Я был очень доволен, что он так быстро сообразил, что к чему:
– Вот именно, старина.
– Тьфу! – сказал Таппи. По-моему, я еще никогда не слышал, чтобы он говорил «Тьфу!».
– Что значит «Тьфу!»? – спросил я.
– Берти, то, что ты рассказал, еще больше раззадоривает меня. Чем отчаяннее будет игра, тем лучше. Мне по душе спортивный азарт соперников. Грубые приемы меня радуют. Я смогу показать, на что способен. Как ты не понимаешь, ведь на меня будет смотреть она! – Лицо его лихорадочно пылало. – Знаешь, что я испытываю, когда об этом думаю? Я чувствую себя рыцарем, сражающимся в поединке на глазах у своей возлюбленной. Неужели ты допускаешь, что сэр Ланселот или сэр Галахад, зная, что в ближайший четверг состоится турнир, стали бы притворяться, будто подвернули ногу, потому что испугались грубой игры?
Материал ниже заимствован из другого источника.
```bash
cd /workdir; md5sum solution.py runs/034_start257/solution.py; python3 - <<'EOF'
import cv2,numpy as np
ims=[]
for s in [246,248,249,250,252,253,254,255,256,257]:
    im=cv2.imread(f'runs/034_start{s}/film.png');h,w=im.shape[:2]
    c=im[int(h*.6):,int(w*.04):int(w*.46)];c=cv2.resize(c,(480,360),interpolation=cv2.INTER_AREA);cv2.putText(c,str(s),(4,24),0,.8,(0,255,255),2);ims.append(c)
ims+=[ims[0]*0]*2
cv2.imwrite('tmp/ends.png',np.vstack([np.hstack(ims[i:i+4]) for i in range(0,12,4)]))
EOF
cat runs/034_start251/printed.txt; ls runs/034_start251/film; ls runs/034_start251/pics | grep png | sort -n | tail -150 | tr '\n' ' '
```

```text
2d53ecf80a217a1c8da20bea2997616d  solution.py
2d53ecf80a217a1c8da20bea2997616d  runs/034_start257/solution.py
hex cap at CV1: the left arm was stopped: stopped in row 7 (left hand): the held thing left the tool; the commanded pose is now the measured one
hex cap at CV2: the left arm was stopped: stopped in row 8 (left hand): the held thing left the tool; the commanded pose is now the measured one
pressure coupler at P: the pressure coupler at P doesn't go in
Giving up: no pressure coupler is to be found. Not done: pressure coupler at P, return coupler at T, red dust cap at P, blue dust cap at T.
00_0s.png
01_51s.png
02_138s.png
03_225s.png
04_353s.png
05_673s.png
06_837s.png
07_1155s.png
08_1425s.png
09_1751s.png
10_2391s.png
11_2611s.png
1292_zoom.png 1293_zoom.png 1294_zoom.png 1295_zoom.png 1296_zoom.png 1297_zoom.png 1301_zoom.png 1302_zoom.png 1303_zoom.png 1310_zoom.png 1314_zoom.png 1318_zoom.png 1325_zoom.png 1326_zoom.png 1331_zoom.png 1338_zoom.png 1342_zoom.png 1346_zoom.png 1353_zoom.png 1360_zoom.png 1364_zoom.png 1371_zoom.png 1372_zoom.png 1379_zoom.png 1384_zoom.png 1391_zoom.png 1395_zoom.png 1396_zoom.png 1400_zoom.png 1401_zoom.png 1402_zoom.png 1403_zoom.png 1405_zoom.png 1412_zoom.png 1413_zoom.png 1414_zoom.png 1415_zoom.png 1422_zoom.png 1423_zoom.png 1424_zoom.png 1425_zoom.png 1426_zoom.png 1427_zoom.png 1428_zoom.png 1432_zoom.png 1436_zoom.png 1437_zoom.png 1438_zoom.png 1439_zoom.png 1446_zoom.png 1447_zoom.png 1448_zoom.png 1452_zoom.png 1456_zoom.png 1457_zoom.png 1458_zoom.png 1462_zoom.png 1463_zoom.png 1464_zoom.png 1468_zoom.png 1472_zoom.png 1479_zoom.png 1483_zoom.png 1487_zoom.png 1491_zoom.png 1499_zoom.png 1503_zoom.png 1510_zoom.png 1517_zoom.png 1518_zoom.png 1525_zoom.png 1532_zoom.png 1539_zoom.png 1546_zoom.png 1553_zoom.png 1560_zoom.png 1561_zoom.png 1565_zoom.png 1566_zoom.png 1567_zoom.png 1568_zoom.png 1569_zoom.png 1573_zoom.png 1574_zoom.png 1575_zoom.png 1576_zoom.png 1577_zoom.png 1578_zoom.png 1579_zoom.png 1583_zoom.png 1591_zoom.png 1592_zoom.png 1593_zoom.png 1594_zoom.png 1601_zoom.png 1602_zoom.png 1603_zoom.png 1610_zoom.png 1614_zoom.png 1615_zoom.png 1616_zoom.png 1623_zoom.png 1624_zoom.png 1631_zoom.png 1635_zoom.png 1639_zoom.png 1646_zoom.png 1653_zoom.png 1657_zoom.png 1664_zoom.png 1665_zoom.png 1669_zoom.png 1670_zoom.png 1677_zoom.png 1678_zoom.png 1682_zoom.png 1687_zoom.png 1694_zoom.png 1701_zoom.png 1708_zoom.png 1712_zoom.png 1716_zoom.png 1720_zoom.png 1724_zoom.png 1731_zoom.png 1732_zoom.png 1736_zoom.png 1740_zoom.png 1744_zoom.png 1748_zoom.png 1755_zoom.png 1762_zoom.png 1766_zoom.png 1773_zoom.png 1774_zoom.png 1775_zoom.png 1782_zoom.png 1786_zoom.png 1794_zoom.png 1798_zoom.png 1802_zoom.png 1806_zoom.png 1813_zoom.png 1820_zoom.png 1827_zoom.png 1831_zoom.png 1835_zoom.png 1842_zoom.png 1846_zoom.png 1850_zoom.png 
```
– Не забывай, что в царствование короля Генриха Восьмого…
– Послушай, мне сейчас не до короля Генриха Восьмого. Меня больше занимает вот что: в этом году Верхний Бличинг играет в цветной форме, значит, я смогу надеть футболку «Старых августинцев», светло-голубую с широкими оранжевыми полосами. Представляешь, какой у меня будет вид!
– Ну и что?
– Берти, – начал Таппи, который, похоже, окончательно свихнулся, – я хочу тебе сказать, что наконец-то я влюбился. Это настоящее чувство. Я нашел свою пару, свою половину. Всю жизнь я мечтал встретить прелестную девушку, вобравшую в себя красоту и гармонию природы, и вот я ее нашел. Берти, как не похожа она на этих оранжерейных, неестественных лондонских девиц! Разве они пойдут зимой, в слякоть и грязь, на футбольный матч? Разве они знают, что делать, если заболеет восточноевропейская овчарка? Могут ли они прошагать десять миль по полям и при этом выглядеть как благоуханный цветок?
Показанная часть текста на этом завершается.